Fundamental News: European gasoline arrivals in the U.S. increased to the highest level in three-weeks in the seven days through August 5th.  Transatlantic gasoline arrivals in the U.S. increased to 479,000 bpd, the highest since the week ending July 15th, compared with a revised 292,000 bpd in the previous week.  Eleven tankers discharged a total of 3.06 million barrels on the East Coast and two ships arrived with 291,000 bpd in the Gulf Coast.  

China has switched from driving global demand for major commodities to being a drag on growth, with July's customs data confirming the weakening trend for imports of crude oil, iron ore and copper.  The General Administration of Customs reported that China brought in 41.24 million tons in July, equivalent to 9.71 million bpd.  This was down from June's 9.76 million bpd, slightly above May's 9.65 million bpd, and below April's 9.82 million bpd.  Crude imports for the first seven months of this year totaled 301.83 million tons or 10.44 million bpd, down 5.6% for the same period in 2020. 

Saudi Aramco Chief Executive, Amin Nasser, said that he sees a recovery in global oil demand which is expected to reach 99 million bpd by the end of the year and that the growth will continue thereafter.  He said Saudi Aramco is still working to increase its own crude production capacity to 13 million bpd.  He said the majority of its oil production capacity increase will be from offshore. 
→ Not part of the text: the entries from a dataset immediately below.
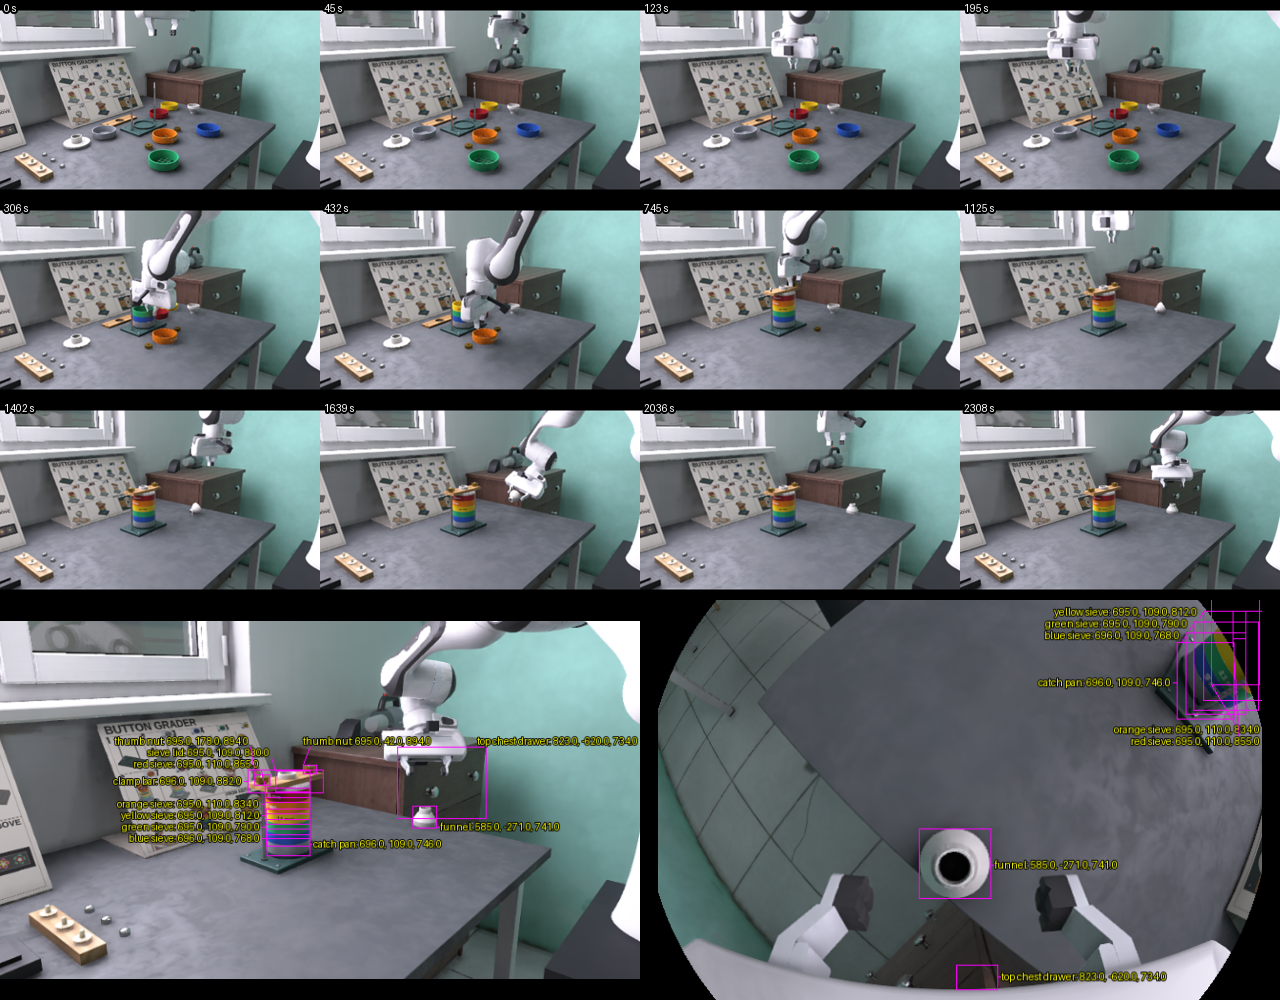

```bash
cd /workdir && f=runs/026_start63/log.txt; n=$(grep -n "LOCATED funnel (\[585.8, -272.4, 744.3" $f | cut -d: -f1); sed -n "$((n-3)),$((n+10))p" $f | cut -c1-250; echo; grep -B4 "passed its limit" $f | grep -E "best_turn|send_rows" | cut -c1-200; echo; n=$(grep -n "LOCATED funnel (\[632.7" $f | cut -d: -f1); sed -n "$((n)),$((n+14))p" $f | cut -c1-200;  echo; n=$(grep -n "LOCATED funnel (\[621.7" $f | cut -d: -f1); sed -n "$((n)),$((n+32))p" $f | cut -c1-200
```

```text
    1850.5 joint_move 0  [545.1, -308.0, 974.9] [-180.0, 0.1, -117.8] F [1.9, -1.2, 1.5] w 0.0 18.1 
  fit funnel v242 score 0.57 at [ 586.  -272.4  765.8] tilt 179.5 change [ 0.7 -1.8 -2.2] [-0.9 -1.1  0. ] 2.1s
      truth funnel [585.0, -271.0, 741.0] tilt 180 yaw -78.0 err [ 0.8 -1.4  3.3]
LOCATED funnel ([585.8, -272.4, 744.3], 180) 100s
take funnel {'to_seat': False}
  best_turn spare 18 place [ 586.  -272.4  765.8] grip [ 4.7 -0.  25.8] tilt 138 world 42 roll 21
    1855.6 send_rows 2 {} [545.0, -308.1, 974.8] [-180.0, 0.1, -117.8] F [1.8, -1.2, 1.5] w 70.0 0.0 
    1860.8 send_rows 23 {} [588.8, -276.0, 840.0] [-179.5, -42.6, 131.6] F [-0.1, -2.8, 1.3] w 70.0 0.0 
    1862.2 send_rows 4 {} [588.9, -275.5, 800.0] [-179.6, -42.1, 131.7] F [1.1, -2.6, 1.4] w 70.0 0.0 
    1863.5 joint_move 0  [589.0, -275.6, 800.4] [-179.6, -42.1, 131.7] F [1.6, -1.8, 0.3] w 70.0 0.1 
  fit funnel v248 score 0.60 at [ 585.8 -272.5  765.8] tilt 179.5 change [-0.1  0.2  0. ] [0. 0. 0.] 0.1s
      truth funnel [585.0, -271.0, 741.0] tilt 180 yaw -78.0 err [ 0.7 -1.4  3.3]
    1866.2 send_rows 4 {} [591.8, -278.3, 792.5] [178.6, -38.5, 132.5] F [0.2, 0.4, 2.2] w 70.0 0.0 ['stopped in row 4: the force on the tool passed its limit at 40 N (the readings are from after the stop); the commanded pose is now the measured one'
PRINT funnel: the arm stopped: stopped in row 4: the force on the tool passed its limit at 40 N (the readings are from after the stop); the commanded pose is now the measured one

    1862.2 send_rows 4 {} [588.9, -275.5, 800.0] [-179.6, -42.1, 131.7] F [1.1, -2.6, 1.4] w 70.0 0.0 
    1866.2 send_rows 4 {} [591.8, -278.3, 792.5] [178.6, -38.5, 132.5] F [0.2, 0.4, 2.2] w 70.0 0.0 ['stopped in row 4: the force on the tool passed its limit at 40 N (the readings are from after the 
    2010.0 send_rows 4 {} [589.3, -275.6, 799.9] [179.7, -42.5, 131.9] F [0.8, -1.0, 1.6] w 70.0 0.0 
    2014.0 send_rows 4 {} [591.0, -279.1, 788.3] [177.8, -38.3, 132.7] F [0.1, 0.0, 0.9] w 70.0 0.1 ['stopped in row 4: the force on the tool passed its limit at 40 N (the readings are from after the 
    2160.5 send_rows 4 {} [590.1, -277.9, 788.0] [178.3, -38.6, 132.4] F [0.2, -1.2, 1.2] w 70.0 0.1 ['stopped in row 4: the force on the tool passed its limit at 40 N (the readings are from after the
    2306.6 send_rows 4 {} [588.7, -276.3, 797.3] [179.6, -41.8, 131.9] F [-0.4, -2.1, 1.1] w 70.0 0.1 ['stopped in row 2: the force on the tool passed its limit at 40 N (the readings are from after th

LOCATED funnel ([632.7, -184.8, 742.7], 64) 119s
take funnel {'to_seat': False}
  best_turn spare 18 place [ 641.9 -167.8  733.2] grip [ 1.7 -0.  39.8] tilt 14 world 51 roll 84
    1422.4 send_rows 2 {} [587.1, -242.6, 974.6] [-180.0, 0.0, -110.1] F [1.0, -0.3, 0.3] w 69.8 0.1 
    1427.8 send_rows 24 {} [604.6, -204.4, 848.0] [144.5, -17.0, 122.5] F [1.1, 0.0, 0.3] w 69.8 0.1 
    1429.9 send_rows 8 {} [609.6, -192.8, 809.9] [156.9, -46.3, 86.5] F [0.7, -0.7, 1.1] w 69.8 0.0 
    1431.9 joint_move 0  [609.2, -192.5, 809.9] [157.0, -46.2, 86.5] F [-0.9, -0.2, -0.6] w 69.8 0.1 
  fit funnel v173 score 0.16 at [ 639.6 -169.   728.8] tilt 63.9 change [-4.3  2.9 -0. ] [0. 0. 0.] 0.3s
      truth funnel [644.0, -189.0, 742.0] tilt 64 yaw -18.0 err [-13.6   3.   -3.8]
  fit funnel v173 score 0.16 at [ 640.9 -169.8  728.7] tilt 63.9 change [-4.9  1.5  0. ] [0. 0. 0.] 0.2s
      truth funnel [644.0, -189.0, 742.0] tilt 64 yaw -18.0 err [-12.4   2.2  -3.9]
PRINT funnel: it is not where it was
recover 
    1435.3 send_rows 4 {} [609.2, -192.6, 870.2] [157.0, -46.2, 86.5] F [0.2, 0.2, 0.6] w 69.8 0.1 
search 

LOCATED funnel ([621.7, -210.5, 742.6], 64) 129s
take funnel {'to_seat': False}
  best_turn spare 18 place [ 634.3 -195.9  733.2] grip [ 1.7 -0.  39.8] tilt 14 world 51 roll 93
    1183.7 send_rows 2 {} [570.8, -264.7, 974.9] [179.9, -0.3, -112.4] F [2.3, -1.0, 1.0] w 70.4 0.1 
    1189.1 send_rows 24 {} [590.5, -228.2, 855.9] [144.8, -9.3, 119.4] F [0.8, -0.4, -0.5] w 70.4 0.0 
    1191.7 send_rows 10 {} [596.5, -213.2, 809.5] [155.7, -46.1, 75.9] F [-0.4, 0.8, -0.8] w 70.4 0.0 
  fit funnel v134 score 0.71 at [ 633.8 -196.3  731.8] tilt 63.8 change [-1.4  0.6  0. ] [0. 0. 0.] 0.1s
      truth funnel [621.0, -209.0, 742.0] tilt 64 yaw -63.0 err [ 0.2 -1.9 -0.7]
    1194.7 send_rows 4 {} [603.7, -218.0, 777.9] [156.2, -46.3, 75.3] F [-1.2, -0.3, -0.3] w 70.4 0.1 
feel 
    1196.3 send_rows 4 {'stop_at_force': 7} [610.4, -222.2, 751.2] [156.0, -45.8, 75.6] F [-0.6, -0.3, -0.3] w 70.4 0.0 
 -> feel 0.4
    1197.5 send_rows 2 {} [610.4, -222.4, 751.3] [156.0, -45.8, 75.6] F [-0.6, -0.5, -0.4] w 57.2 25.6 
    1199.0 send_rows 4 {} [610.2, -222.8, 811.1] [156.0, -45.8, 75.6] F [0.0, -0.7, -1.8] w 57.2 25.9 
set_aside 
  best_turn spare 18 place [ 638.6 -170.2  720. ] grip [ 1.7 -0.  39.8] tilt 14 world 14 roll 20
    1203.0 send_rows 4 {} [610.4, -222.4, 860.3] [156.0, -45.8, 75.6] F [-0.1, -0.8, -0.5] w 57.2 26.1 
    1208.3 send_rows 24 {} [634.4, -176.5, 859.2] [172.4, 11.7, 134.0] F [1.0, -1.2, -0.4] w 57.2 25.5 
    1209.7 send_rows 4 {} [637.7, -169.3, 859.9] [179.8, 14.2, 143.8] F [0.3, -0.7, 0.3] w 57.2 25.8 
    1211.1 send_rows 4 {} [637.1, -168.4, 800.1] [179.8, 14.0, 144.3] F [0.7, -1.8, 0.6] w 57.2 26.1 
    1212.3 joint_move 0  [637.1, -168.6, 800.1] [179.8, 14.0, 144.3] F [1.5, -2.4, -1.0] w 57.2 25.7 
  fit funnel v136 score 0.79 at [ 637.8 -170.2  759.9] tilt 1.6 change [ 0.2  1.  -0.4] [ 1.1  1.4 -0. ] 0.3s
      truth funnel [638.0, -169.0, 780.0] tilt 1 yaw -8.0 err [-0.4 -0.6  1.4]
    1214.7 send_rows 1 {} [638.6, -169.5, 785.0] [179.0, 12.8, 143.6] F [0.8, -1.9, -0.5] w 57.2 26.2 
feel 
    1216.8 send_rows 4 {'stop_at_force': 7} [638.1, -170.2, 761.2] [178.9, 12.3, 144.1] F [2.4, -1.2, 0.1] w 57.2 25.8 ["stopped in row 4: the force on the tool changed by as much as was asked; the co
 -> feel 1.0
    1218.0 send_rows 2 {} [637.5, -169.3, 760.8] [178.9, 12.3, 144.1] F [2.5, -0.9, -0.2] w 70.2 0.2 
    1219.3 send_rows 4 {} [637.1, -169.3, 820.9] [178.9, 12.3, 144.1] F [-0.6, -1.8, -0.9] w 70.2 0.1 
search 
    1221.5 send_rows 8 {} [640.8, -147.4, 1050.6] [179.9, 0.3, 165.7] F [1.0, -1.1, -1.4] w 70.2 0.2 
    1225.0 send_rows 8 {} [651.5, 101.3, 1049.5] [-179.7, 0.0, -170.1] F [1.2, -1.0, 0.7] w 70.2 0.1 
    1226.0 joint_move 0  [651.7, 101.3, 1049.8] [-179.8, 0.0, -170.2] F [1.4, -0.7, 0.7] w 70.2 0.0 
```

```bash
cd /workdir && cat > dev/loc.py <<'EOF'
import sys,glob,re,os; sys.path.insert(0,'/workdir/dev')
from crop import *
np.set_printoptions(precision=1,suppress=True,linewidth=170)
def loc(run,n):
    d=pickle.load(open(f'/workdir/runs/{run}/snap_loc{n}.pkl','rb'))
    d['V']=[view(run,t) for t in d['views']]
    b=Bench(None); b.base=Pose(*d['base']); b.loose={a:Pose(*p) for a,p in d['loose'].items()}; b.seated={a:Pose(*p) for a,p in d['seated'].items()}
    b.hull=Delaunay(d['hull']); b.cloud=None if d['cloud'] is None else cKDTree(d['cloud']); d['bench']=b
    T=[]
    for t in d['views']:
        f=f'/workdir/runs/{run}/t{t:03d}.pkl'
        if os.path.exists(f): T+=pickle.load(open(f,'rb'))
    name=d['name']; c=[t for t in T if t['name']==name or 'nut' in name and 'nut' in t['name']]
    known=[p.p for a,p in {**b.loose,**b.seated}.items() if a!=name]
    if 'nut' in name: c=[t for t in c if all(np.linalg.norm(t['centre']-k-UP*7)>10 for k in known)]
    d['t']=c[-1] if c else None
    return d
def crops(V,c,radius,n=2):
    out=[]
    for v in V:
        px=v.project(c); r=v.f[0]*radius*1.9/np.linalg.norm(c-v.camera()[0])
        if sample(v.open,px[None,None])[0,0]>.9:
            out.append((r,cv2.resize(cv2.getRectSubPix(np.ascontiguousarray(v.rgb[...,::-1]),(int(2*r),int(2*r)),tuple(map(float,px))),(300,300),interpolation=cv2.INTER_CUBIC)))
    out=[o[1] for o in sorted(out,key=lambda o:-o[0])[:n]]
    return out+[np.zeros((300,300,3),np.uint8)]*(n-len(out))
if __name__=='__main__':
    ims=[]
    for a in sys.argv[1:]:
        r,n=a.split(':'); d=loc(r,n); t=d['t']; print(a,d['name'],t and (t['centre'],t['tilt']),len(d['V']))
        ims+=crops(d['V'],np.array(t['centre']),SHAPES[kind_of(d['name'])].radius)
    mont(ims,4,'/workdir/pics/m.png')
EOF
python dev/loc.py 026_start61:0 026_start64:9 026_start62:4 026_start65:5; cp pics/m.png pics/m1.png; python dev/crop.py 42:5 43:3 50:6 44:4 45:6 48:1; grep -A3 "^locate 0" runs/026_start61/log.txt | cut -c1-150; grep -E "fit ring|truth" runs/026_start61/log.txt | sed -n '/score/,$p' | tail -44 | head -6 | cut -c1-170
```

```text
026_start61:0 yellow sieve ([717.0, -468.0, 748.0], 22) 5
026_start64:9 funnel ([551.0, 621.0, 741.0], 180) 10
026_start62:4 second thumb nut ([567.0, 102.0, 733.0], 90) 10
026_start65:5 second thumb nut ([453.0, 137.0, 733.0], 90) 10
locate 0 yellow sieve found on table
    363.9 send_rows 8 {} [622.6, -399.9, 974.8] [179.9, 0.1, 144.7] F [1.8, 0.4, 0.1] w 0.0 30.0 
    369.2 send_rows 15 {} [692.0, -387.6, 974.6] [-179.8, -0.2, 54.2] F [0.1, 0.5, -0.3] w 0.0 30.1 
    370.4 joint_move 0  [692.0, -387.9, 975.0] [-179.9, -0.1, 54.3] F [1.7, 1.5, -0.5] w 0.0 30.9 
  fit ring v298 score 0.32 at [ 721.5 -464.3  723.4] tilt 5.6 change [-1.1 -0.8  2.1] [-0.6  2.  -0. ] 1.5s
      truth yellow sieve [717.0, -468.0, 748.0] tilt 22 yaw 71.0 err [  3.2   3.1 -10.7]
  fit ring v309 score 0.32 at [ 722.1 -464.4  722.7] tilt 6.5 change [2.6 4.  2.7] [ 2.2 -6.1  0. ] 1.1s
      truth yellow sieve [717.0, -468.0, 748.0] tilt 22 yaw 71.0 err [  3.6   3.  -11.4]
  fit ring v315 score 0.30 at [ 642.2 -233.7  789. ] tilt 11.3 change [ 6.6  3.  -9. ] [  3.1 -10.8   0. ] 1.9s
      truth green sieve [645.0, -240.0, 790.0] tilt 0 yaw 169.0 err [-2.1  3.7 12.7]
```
Vortexa reported that the amount of crude held around the world on tankers that have been stationary for at least 7 days increased to 92.13 million barrels as of August 6th.  It is up 6.7% from 86.31 million barrels in the week ending July 30th. 

IIR Energy reported that U.S. oil refiners are expected to shut in 176,000 bpd of capacity in the week ending August 13th, increasing available refining capacity by 144,000 bpd.  Offline capacity is expected to fall to 145,000 bpd in the week ending August 20th.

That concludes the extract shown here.